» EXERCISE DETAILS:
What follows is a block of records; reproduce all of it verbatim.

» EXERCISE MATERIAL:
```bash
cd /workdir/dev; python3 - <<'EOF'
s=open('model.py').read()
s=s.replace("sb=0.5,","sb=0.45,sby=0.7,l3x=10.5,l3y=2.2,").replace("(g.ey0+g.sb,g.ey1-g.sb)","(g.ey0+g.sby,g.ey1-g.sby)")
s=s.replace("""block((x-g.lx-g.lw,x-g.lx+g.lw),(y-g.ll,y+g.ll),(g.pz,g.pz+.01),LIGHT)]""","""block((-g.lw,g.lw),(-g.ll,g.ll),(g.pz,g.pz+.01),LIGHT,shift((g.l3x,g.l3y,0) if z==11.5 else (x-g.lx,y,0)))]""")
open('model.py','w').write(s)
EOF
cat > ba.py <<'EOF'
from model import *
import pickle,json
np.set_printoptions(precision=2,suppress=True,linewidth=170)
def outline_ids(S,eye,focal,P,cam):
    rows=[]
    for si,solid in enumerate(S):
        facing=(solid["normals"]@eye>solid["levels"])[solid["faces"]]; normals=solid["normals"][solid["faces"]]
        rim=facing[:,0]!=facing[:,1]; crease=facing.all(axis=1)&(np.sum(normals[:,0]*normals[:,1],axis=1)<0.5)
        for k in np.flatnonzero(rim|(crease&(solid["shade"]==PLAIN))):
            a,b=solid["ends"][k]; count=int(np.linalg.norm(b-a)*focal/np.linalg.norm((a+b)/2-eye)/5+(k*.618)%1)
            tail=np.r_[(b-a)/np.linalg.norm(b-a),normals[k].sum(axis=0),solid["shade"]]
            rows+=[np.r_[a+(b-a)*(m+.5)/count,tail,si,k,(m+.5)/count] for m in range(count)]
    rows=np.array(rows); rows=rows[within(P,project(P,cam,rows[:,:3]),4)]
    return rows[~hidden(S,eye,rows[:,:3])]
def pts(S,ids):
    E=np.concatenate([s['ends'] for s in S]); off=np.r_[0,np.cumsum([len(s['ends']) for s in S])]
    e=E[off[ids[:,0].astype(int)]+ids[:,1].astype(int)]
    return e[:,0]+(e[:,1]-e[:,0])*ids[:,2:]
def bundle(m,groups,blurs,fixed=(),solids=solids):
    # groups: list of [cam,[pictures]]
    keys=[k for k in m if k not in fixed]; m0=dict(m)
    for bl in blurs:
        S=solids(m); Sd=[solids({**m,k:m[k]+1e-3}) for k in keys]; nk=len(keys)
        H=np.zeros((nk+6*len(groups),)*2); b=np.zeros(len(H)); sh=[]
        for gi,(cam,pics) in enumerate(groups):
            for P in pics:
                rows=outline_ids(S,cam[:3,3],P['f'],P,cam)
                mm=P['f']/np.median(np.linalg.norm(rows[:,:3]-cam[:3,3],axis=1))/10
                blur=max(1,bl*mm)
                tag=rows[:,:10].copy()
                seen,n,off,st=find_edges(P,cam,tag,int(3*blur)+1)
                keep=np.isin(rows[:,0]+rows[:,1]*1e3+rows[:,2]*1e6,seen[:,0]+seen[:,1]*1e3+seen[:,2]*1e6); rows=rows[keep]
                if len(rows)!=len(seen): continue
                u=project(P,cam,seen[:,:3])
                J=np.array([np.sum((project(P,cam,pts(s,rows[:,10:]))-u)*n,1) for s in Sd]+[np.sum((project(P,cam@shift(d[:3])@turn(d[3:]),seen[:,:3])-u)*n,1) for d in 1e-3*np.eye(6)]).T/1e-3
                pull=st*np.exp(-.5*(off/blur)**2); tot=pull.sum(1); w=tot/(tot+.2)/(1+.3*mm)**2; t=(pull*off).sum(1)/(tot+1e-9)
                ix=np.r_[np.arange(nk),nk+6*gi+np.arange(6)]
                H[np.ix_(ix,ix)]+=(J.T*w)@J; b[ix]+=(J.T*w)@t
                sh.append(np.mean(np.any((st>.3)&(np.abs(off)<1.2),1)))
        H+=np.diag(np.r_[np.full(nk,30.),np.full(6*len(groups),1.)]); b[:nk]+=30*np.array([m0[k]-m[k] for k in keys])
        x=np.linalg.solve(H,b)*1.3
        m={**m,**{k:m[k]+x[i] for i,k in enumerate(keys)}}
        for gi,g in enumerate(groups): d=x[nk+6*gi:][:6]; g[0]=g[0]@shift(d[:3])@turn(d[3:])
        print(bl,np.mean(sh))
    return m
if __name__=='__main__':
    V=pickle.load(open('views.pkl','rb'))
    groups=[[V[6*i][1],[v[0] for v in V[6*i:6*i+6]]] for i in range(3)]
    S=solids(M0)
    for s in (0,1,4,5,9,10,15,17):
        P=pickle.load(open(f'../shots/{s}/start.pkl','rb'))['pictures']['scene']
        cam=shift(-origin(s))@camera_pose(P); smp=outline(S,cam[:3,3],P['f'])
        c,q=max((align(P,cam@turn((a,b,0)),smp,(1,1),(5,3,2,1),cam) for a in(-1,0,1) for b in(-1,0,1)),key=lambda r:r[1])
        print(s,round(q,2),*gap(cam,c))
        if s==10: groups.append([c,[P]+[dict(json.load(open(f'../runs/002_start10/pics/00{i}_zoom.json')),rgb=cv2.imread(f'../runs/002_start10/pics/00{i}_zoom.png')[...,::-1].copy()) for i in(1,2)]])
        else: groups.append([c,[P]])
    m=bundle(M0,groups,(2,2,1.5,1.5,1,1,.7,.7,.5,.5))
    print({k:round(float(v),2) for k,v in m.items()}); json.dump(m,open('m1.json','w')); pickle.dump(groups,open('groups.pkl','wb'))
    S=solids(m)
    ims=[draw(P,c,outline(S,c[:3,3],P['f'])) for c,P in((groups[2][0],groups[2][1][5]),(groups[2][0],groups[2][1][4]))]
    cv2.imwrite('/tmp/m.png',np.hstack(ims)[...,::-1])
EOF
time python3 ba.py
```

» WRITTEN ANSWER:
```bash
cd /workdir/dev; python3 - <<'EOF'
s=open('model.py').read()
s=s.replace("sb=0.5,","sb=0.45,sby=0.7,l3x=10.5,l3y=2.2,").replace("(g.ey0+g.sb,g.ey1-g.sb)","(g.ey0+g.sby,g.ey1-g.sby)")
s=s.replace("""block((x-g.lx-g.lw,x-g.lx+g.lw),(y-g.ll,y+g.ll),(g.pz,g.pz+.01),LIGHT)]""","""block((-g.lw,g.lw),(-g.ll,g.ll),(g.pz,g.pz+.01),LIGHT,shift((g.l3x,g.l3y,0) if z==11.5 else (x-g.lx,y,0)))]""")
open('model.py','w').write(s)
EOF
cat > ba.py <<'EOF'
from model import *
import pickle,json
np.set_printoptions(precision=2,suppress=True,linewidth=170)
def outline_ids(S,eye,focal,P,cam):
    rows=[]
    for si,solid in enumerate(S):
        facing=(solid["normals"]@eye>solid["levels"])[solid["faces"]]; normals=solid["normals"][solid["faces"]]
        rim=facing[:,0]!=facing[:,1]; crease=facing.all(axis=1)&(np.sum(normals[:,0]*normals[:,1],axis=1)<0.5)
        for k in np.flatnonzero(rim|(crease&(solid["shade"]==PLAIN))):
            a,b=solid["ends"][k]; count=int(np.linalg.norm(b-a)*focal/np.linalg.norm((a+b)/2-eye)/5+(k*.618)%1)
            tail=np.r_[(b-a)/np.linalg.norm(b-a),normals[k].sum(axis=0),solid["shade"]]
            rows+=[np.r_[a+(b-a)*(m+.5)/count,tail,si,k,(m+.5)/count] for m in range(count)]
    rows=np.array(rows); rows=rows[within(P,project(P,cam,rows[:,:3]),4)]
    return rows[~hidden(S,eye,rows[:,:3])]
def pts(S,ids):
    E=np.concatenate([s['ends'] for s in S]); off=np.r_[0,np.cumsum([len(s['ends']) for s in S])]
    e=E[off[ids[:,0].astype(int)]+ids[:,1].astype(int)]
    return e[:,0]+(e[:,1]-e[:,0])*ids[:,2:]
def bundle(m,groups,blurs,fixed=(),solids=solids):
    # groups: list of [cam,[pictures]]
    keys=[k for k in m if k not in fixed]; m0=dict(m)
    for bl in blurs:
        S=solids(m); Sd=[solids({**m,k:m[k]+1e-3}) for k in keys]; nk=len(keys)
        H=np.zeros((nk+6*len(groups),)*2); b=np.zeros(len(H)); sh=[]
        for gi,(cam,pics) in enumerate(groups):
            for P in pics:
                rows=outline_ids(S,cam[:3,3],P['f'],P,cam)
                mm=P['f']/np.median(np.linalg.norm(rows[:,:3]-cam[:3,3],axis=1))/10
                blur=max(1,bl*mm)
                tag=rows[:,:10].copy()
                seen,n,off,st=find_edges(P,cam,tag,int(3*blur)+1)
                keep=np.isin(rows[:,0]+rows[:,1]*1e3+rows[:,2]*1e6,seen[:,0]+seen[:,1]*1e3+seen[:,2]*1e6); rows=rows[keep]
                if len(rows)!=len(seen): continue
                u=project(P,cam,seen[:,:3])
                J=np.array([np.sum((project(P,cam,pts(s,rows[:,10:]))-u)*n,1) for s in Sd]+[np.sum((project(P,cam@shift(d[:3])@turn(d[3:]),seen[:,:3])-u)*n,1) for d in 1e-3*np.eye(6)]).T/1e-3
                pull=st*np.exp(-.5*(off/blur)**2); tot=pull.sum(1); w=tot/(tot+.2)/(1+.3*mm)**2; t=(pull*off).sum(1)/(tot+1e-9)
                ix=np.r_[np.arange(nk),nk+6*gi+np.arange(6)]
                H[np.ix_(ix,ix)]+=(J.T*w)@J; b[ix]+=(J.T*w)@t
                sh.append(np.mean(np.any((st>.3)&(np.abs(off)<1.2),1)))
        H+=np.diag(np.r_[np.full(nk,30.),np.full(6*len(groups),1.)]); b[:nk]+=30*np.array([m0[k]-m[k] for k in keys])
        x=np.linalg.solve(H,b)*1.3
        m={**m,**{k:m[k]+x[i] for i,k in enumerate(keys)}}
        for gi,g in enumerate(groups): d=x[nk+6*gi:][:6]; g[0]=g[0]@shift(d[:3])@turn(d[3:])
        print(bl,np.mean(sh))
    return m
if __name__=='__main__':
    V=pickle.load(open('views.pkl','rb'))
    groups=[[V[6*i][1],[v[0] for v in V[6*i:6*i+6]]] for i in range(3)]
    S=solids(M0)
    for s in (0,1,4,5,9,10,15,17):
        P=pickle.load(open(f'../shots/{s}/start.pkl','rb'))['pictures']['scene']
        cam=shift(-origin(s))@camera_pose(P); smp=outline(S,cam[:3,3],P['f'])
        c,q=max((align(P,cam@turn((a,b,0)),smp,(1,1),(5,3,2,1),cam) for a in(-1,0,1) for b in(-1,0,1)),key=lambda r:r[1])
        print(s,round(q,2),*gap(cam,c))
        if s==10: groups.append([c,[P]+[dict(json.load(open(f'../runs/002_start10/pics/00{i}_zoom.json')),rgb=cv2.imread(f'../runs/002_start10/pics/00{i}_zoom.png')[...,::-1].copy()) for i in(1,2)]])
        else: groups.append([c,[P]])
    m=bundle(M0,groups,(2,2,1.5,1.5,1,1,.7,.7,.5,.5))
    print({k:round(float(v),2) for k,v in m.items()}); json.dump(m,open('m1.json','w')); pickle.dump(groups,open('groups.pkl','wb'))
    S=solids(m)
    ims=[draw(P,c,outline(S,c[:3,3],P['f'])) for c,P in((groups[2][0],groups[2][1][5]),(groups[2][0],groups[2][1][4]))]
    cv2.imwrite('/tmp/m.png',np.hstack(ims)[...,::-1])
EOF
time python3 ba.py
```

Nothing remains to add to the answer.